日本昆虫学会第84回大会・第68回日本応用動物昆虫学会大会 合同大会

講演情報

口頭発表

[D] 生物的防除・寄生・捕食

2024年3月29日(金) 13:30 〜 17:00 D会場 (白橿2)

15:15 〜 15:30

[D-17] 天敵を利用した促成栽培ピーマン等施設内外の雑草に発生するカイガラムシ類

◯上里 卓己1、安次富 厚2、與儀 喜代政2、秋田 愛子2 (1. 沖縄病害虫防技セ、2. 沖縄農研セ)

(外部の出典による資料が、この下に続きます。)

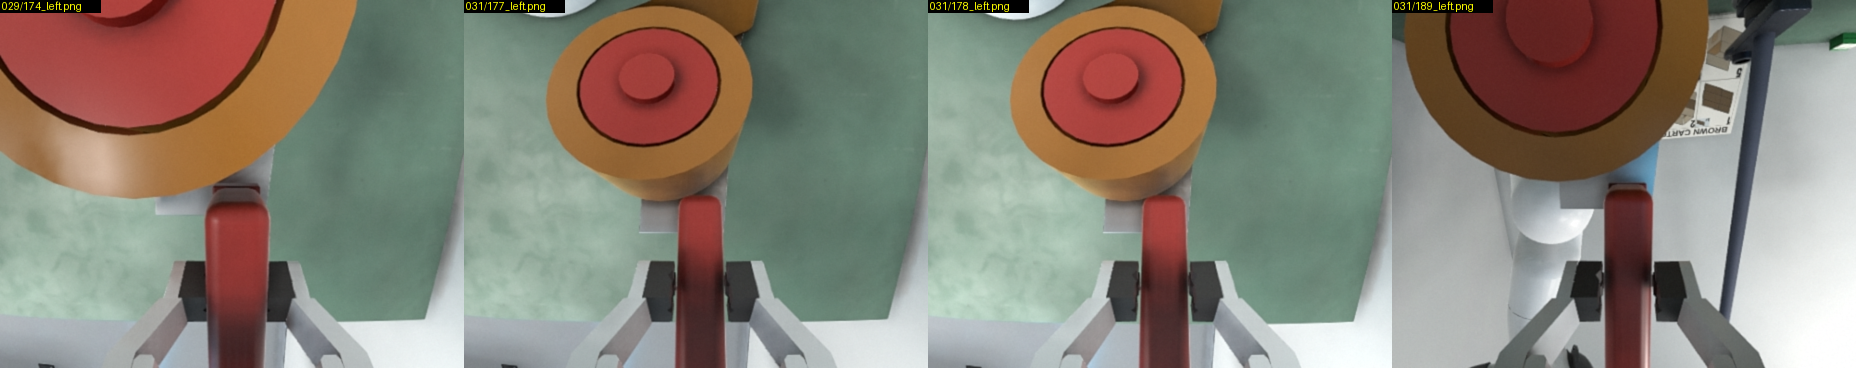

沖縄県の促成ピーマン・ナス施設栽培では、アザミウマ類、タバココナジラミ等に対する天敵スワルスキーカブリダニとタバコカスミカメを併用した防除の普及が進められている。天敵利用が進む中、これまで問題とならなかったカイガラムシ類が多く発生する施設が見られるようになった。この問題は既に天敵利用先進地である高知県や鹿児島県で指摘されており、防除対策を検討する際は、発生種や発生状況などを明らかにする必要がある。このため沖縄県内において、2020~2022年に発生状況を調査した結果、ピーマンでは2科5種が発生しており、その中でクロテンコナカイガラムシ(以下、クロテン)が優占種であったことを報告した(昆虫学会、2023)。そこで今回は施設内外に生息する作物以外の植物(以下、雑草)に発生するカイガラムシ類を調査したところ、ピーマン・ナスで優占種であったクロテンは17科34種の雑草上で発生がみられた。そのうち28種が未記録寄主植物であった。その他9種のカイガラムシが雑草にみられたが、ピーマン・ナスと共通するのは5種であった。このことから施設内外の雑草は栽培作物の発生に関与する可能性が考えられたことから、その他の結果を含めて発生源について考察する。